Силин долго смотрит в небо, пробивающееся через желтеющую листву. Чувство покоя так сильно, что он невольно, по старому, выработанному годами недоверию к покою, прислушивается к лесной тишине.
— Ничего не все, Кирка. Это только самое начало, глупенькая.
И снова она касается его губами, и вдруг плачет, плачет — так неожиданно, так счастливо плачет, уткнув лицо ему в грудь, в старую гимнастерку, и охватывая его руками…
На станцию они вернулись уже к вечернему поезду. Еще издали Силин увидел сержанта, тот сидел согнувшись на обломке кирпичной стены, курил и глядел себе под ноги. Когда Силин окликнул его, сержант поднял голову.
— А, это ты, старшой! Я думал, вы уже давно уехали.
— Как успехи? — спросил Силин. Он кивнул на вещмешок. — Не продашь утятинки? Я слышал — ты два раза стрелял.
У сержанта было измученное лицо.
— По радио передавали — американцы на Японию какую-то атомную бомбу сбросили, — сказал он, показав пальцем на репродуктор, висящий на полуразрушенном здании станции.
— Ну и пусть, — сказал Силин. — Так как насчет утятинки, сержант?
— Нету утятины, старшой. На вот, возьми себе. Просто так.
Он взял ружье и протянул Силину.
— Да ты что, сержант?
— Возьми, старшой, — тихо сказал сержант. — Я по пустой консервной банке палил. Не могу я больше убивать…
Он сунул ему в руки свой «зауэр» и, закинув мешок за спину, ушел. Так, с ружьем и двумя корзинами, Силин и пришел в школьный флигелек.
Анна Петровна была дома и что-то шила, придвинув лампу. Кира вошла первой, и Анна Петровна, отложив шитье, потянулась к корзинам: ну, как у вас, какой улов? Кира остановила ее. Она взяла мать за плечи и повернула ее к Силину.
— Это мой муж, мама.
— Да, да, — сказала Анна Петровна, часто-часто кивая. — Да, да, конечно…
— Все будет хорошо, мама.
— Да, да, конечно, все будет хорошо… Вы, наверное, устали, я сейчас…

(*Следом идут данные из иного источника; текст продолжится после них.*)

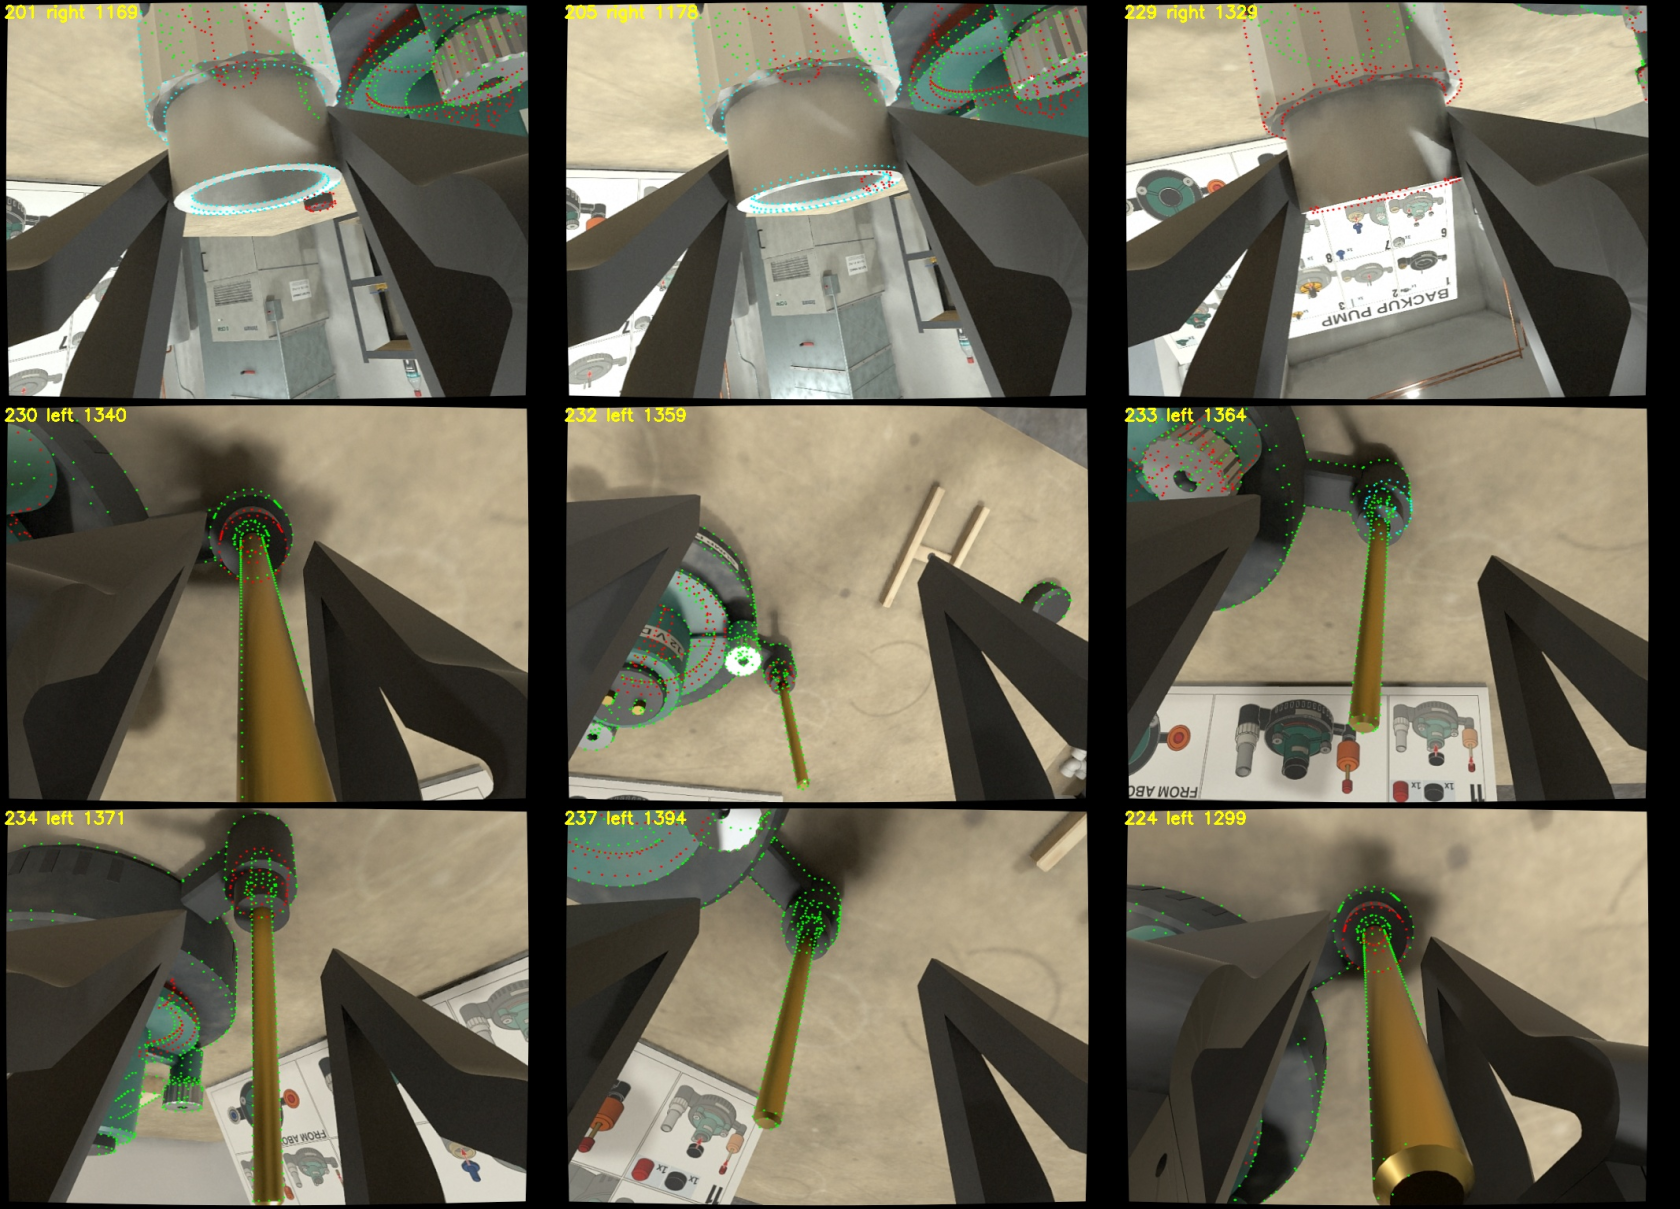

Она заметалась по комнате, хватая то ненужное ей шитье, то поправляя скатерть на столе, и вдруг кинулась к Силину. Маленькая, седая, она обняла его и, заглядывая снизу вверх в глаза, сбивчиво заговорила:
— Мальчик мой… Родной мой… Только будьте счастливы, слышишь? Только будьте счастливы…
Сейчас ее уже не было. Она умерла пять лет назад от инфаркта. За день до ее смерти Силин пришел в больницу, и она попросила Киру выйти. Силин сидел рядом с Анной Петровной, держа ее сухую руку в своей, и пытался не давать ей говорить, шутил, что после ее выздоровления они еще топнут ножкой как следует, но Анна Петровна даже не улыбалась его шуткам.
— Погоди, — сказала она. — Я не собираюсь умирать, но все может быть, Володя. Я хочу просить тебя только об одном — никогда не суди Киру строго. Она хороший, добрый человек, но разве она виновата, что я не давала ей ничего делать? Виновата я… — Ей трудно было говорить так много сразу. — Всю жизнь за моей, а потом и за твоей спиной… Я же знаю, вижу, что ты иногда бываешь недоволен Кирой… Ну да, разбросанная, несобранная, неумейка… Ты обещаешь мне не сердиться на нее?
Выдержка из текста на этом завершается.